No, there is not an 'absolute right to privacy.' But, as Ben Franklin said, "Those who would give up Essential Liberty to purchase a little Temporary Safety, deserve neither Liberty nor Safety." What we're talking about here is "The right of the people to be secure in their persons, houses, papers, and effects, against unreasonable searches and seizures," etc. The phone companies own their own records, and certainly COULD give that information to the government voluntarily IF they didn't have a contractual obligation not to. That wouldn't violate rights. But the government shouldn't be keeping track of whom I am calling, any more than they should be keeping track of my library borrowing habits (as they now do, under the PATRIOT Act). They don't have a right to take this information from the phone companies without probable cause, judicial oversight, due process, etc., and the phone companies are probably obligated by their privacy policies not to give it up voluntarily (at least that's how most ISP policies are written; I'm more familiar with those).
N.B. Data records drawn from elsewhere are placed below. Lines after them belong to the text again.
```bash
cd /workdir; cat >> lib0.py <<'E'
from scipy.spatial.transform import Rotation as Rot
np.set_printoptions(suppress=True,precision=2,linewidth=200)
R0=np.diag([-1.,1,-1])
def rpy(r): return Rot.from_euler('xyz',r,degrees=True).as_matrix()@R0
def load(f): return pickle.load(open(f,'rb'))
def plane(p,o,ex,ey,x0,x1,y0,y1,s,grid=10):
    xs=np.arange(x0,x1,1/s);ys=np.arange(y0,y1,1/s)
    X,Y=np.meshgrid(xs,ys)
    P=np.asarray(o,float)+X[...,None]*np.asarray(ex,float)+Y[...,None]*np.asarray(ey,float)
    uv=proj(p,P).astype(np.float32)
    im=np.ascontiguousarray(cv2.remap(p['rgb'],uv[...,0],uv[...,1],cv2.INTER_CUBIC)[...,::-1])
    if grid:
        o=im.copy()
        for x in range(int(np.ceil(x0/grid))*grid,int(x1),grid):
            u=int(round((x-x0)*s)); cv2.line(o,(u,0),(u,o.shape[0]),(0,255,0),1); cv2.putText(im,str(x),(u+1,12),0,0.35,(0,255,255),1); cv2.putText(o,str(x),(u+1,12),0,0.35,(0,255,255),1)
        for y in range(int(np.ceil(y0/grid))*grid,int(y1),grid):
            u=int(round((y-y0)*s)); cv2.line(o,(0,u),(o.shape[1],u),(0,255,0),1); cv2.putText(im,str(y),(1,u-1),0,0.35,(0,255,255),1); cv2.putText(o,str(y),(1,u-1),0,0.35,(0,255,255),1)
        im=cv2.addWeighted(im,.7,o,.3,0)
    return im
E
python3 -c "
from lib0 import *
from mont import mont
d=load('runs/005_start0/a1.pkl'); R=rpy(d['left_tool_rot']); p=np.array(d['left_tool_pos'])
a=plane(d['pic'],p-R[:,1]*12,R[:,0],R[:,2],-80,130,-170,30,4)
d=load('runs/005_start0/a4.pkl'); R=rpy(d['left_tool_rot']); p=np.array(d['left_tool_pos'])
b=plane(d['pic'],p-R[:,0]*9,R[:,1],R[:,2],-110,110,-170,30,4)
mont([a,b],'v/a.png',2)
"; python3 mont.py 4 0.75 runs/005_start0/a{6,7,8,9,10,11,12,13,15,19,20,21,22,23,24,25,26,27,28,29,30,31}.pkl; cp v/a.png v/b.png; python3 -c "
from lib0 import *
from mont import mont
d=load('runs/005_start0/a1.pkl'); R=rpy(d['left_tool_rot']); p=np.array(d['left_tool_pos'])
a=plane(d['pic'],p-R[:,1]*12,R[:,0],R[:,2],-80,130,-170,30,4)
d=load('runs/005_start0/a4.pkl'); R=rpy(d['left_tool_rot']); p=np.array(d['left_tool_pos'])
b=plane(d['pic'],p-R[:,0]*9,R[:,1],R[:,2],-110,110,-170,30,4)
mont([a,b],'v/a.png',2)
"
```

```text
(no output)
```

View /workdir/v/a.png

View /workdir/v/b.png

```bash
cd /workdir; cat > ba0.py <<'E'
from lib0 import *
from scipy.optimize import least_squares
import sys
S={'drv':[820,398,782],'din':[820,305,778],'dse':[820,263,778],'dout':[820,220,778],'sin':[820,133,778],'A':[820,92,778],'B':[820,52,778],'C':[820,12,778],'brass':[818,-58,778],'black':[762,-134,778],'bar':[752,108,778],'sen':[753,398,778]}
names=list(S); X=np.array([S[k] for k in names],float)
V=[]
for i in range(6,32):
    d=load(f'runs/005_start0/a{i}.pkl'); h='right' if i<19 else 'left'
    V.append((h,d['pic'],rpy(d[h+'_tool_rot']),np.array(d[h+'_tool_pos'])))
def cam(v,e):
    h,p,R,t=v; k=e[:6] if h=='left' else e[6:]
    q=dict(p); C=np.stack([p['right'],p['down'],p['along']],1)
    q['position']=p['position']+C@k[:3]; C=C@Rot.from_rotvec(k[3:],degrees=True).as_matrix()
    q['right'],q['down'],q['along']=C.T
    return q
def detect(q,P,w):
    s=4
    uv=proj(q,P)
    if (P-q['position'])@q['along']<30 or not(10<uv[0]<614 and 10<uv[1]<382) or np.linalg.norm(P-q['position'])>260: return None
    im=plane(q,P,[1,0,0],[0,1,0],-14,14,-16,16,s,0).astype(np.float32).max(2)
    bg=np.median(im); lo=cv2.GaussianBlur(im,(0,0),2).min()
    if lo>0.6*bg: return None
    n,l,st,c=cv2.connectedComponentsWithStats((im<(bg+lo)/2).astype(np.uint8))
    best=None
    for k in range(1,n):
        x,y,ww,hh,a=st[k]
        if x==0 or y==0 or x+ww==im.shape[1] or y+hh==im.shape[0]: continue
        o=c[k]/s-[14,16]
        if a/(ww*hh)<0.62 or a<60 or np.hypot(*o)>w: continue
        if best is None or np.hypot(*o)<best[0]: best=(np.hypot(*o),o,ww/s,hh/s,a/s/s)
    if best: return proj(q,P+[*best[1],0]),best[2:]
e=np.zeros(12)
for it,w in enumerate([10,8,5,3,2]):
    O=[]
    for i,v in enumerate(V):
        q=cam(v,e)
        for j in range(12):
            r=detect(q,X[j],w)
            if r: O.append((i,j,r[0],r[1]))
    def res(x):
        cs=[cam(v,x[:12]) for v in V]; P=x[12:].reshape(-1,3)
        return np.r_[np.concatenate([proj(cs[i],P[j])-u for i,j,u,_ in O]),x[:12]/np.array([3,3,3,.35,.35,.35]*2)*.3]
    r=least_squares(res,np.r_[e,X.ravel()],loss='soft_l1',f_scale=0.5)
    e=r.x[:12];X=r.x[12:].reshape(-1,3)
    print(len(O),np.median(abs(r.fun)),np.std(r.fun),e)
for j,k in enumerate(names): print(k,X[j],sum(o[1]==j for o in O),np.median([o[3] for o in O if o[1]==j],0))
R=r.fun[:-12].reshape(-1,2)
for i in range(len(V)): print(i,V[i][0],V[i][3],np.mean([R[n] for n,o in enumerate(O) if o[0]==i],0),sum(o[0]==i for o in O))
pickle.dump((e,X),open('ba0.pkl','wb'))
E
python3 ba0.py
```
Government's obligation to protect the people is what libertarianism is ABOUT. We believe that government's only legitimate purpose is to protect its citizens from force and fraud. However, the government's actions in these cases (a) violates the principle of 'rule of law' which undermines the legitimacy of ANY government, and (b) amounts to the government perpetrating force against its citizens.

The EFF of course may well be taking the right course by suing the phone companies, because the phone companies do indeed own the data, and they are the ones who gave it up voluntarily, in violation of their contractual obligations.